Mumsnet has not checked the qualifications of anyone posting here. If you need help urgently or expert advice, please see our domestic violence webguide and/or relationships webguide. Many Mumsnetters experiencing domestic abuse have found this thread helpful: Listen up, everybody

A woman made a pass at DH - Need help writing a text

537 replies

GirlInterrupted · 08/12/2024 08:44

I want to send a beautifully written text to the woman who touched and proposed a BJ to my DH last night. I want to say wtaf, stay away from any social gatherings we will be at and leave the WhatsApp group.

Hit me with your best ones please

OP posts:
Idontgiveashitanymore · 08/12/2024 10:00

If you are in a WhatsApp group then tell everyone what she did !

housethatbuiltme · 08/12/2024 10:01

GirlInterrupted · 08/12/2024 08:44

I want to send a beautifully written text to the woman who touched and proposed a BJ to my DH last night. I want to say wtaf, stay away from any social gatherings we will be at and leave the WhatsApp group.

Hit me with your best ones please

You don't have any right to tell another adult how to behave or where they can go or who they can talk to.

You can not like her but you can NOT single handedly decide tell her not to attend events shes invited to and to leave the friend chat... you are not in charge, she and everyone else can be friends regardless of your opinions/feeling.

Exclusion is also a bullying tactic.

You husband said 'no' thats it.

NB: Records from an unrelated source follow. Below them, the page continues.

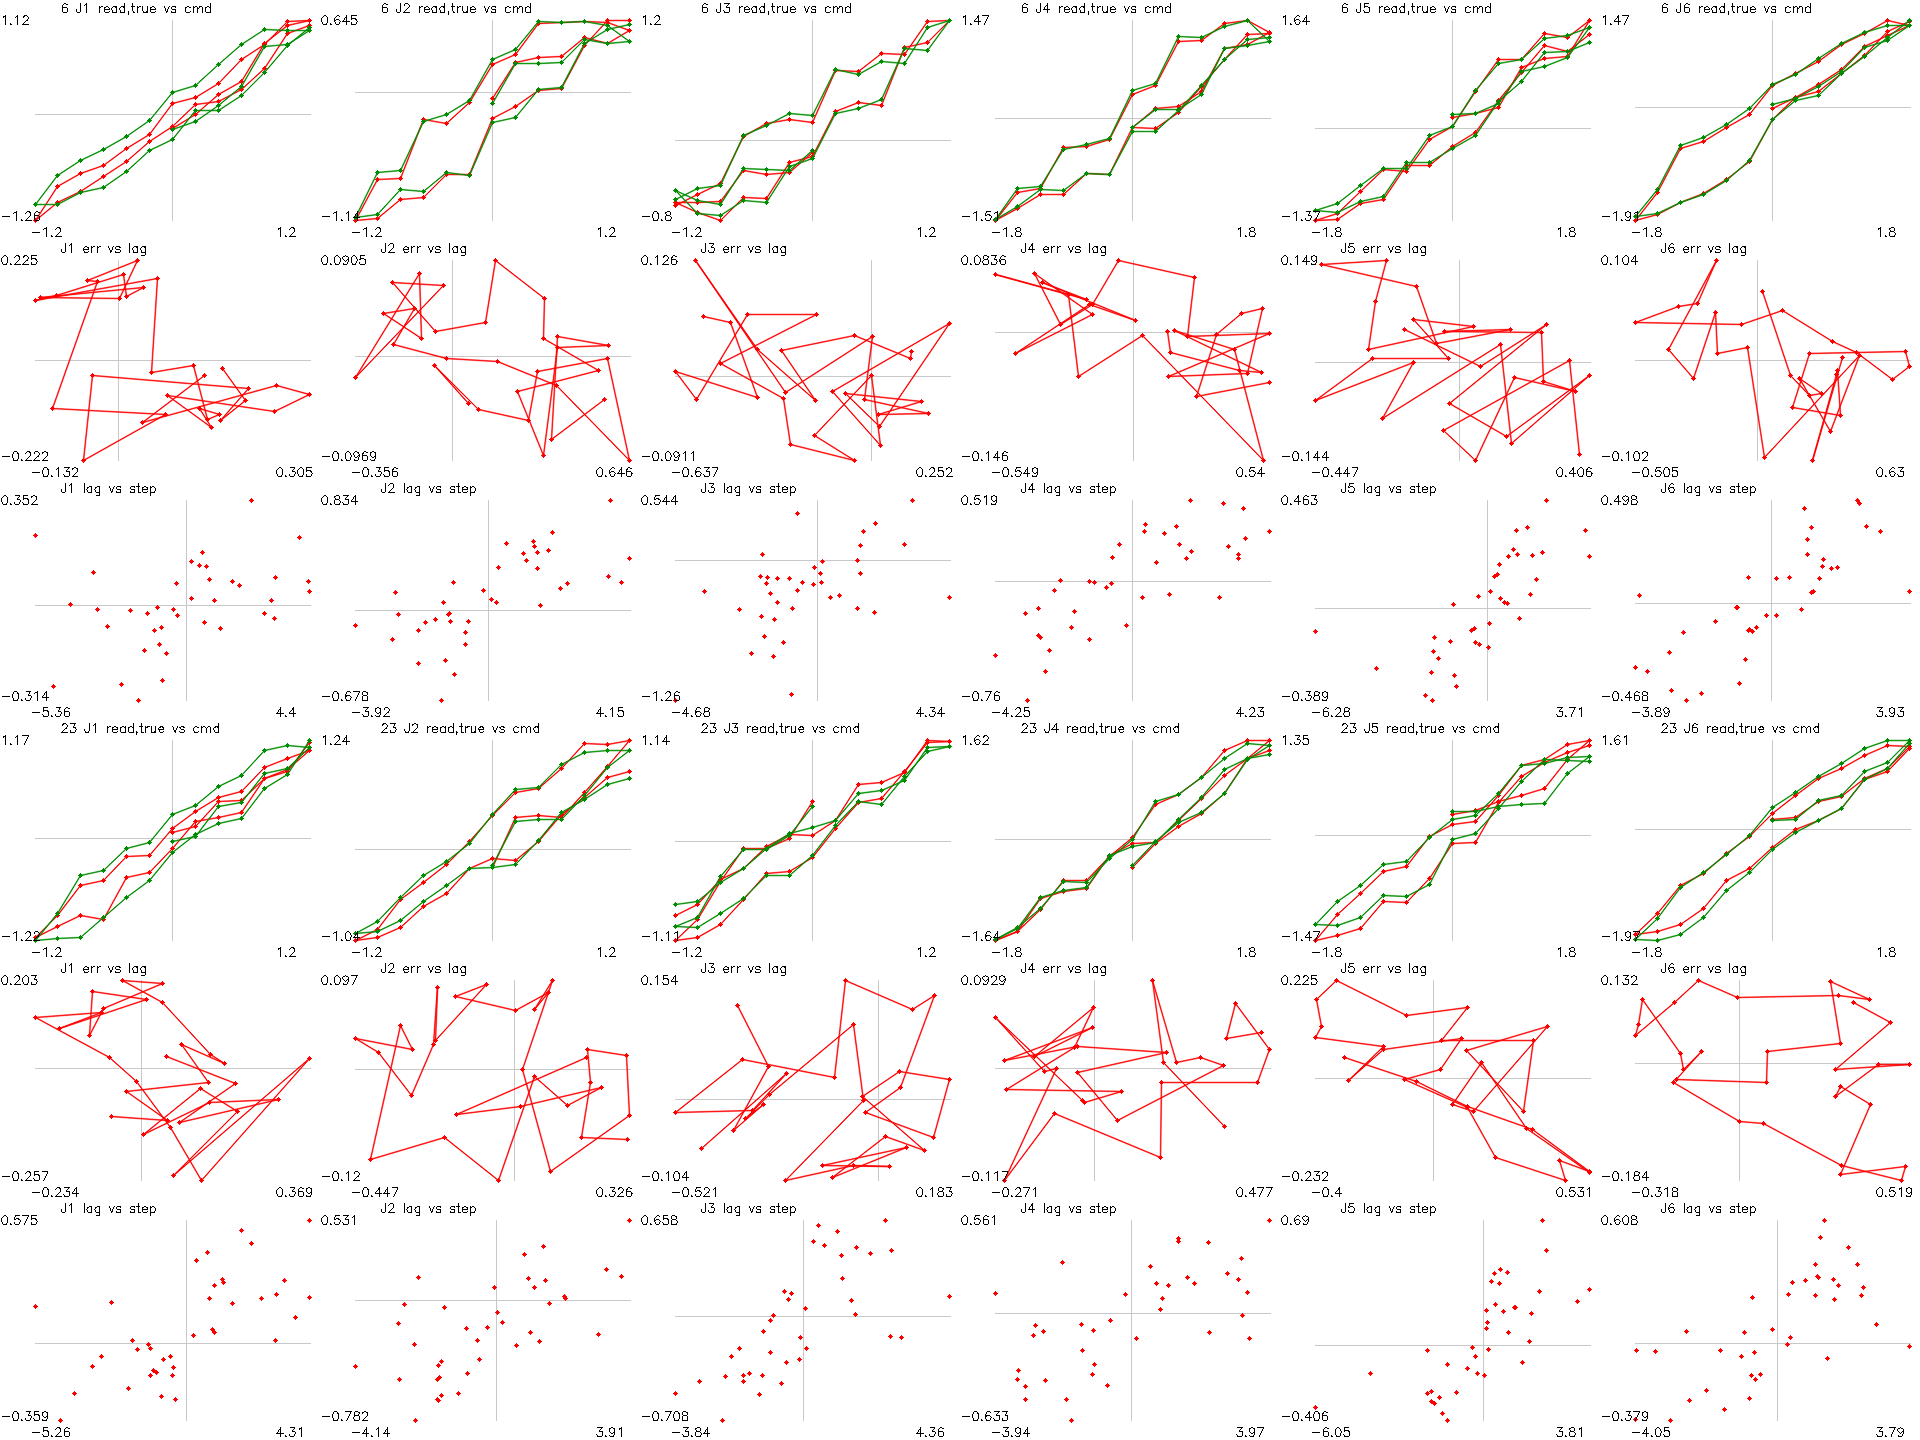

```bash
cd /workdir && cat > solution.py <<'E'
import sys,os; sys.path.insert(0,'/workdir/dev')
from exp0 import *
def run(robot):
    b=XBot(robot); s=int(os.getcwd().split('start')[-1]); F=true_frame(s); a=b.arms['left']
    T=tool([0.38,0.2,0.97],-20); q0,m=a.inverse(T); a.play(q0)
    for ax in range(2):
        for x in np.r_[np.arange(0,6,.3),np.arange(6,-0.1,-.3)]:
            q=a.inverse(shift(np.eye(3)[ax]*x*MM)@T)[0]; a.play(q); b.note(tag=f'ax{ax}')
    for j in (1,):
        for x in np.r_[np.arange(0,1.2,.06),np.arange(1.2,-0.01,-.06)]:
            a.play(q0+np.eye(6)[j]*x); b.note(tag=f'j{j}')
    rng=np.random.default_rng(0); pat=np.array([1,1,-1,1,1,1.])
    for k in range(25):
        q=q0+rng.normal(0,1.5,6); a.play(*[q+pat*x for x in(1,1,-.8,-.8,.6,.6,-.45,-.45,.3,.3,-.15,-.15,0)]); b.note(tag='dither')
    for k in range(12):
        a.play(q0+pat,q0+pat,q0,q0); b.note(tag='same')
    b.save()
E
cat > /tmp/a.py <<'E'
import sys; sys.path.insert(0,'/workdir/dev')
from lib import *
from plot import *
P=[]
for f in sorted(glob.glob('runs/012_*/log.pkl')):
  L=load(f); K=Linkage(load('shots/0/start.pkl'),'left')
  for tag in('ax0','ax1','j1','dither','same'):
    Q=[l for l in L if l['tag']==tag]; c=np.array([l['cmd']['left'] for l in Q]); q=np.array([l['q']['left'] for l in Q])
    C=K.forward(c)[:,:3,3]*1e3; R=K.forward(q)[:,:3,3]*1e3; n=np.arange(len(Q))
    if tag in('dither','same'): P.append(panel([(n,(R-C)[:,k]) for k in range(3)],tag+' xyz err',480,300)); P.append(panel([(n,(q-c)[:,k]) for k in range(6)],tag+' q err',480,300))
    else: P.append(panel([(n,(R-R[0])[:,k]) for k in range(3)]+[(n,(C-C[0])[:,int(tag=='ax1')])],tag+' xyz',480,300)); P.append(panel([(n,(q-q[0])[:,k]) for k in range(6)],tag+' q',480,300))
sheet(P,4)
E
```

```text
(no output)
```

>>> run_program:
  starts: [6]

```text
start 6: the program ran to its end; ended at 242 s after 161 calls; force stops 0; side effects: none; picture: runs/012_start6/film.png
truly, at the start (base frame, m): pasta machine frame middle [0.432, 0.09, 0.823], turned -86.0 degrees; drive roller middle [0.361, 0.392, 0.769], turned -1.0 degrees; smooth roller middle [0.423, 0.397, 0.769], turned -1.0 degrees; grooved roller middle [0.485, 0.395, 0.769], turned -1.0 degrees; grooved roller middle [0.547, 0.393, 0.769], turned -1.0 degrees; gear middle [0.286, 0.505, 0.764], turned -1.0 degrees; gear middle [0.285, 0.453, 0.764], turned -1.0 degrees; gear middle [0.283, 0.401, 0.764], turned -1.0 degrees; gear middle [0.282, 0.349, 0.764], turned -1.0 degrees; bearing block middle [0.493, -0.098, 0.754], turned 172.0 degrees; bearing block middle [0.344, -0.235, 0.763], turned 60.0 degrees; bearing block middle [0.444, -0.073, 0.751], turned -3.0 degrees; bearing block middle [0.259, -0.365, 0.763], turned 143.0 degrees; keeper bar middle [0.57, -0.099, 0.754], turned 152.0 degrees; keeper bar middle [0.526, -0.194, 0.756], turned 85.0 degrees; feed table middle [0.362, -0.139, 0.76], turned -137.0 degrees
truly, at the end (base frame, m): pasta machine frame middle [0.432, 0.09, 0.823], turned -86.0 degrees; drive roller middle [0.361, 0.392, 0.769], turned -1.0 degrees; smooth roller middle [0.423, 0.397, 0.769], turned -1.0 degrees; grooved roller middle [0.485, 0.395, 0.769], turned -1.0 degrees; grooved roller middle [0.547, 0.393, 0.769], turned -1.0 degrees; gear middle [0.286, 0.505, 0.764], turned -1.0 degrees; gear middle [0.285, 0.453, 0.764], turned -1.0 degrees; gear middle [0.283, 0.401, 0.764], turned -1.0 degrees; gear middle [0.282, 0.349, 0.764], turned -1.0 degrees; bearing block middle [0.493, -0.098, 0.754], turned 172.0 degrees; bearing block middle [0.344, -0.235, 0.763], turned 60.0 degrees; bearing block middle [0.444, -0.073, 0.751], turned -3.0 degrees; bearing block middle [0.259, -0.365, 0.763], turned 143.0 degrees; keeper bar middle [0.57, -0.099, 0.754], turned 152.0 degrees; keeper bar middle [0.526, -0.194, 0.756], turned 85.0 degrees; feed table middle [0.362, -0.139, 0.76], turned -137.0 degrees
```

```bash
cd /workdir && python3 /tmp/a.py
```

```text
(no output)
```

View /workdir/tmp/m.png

Its done, hes not property you have to defend from thieves. Metaphorically standing on the lawn with a shotgun yelling 'try me' just makes you look mental.

Radishknot · 08/12/2024 10:02

Would suggest that you and he have a conversation about his own behaviour as I don't suppose it was purely unsolicited? Was drinking taken ...??

Yes, every time I’ve been propositioned it’s because of how I acted or what I was wearing…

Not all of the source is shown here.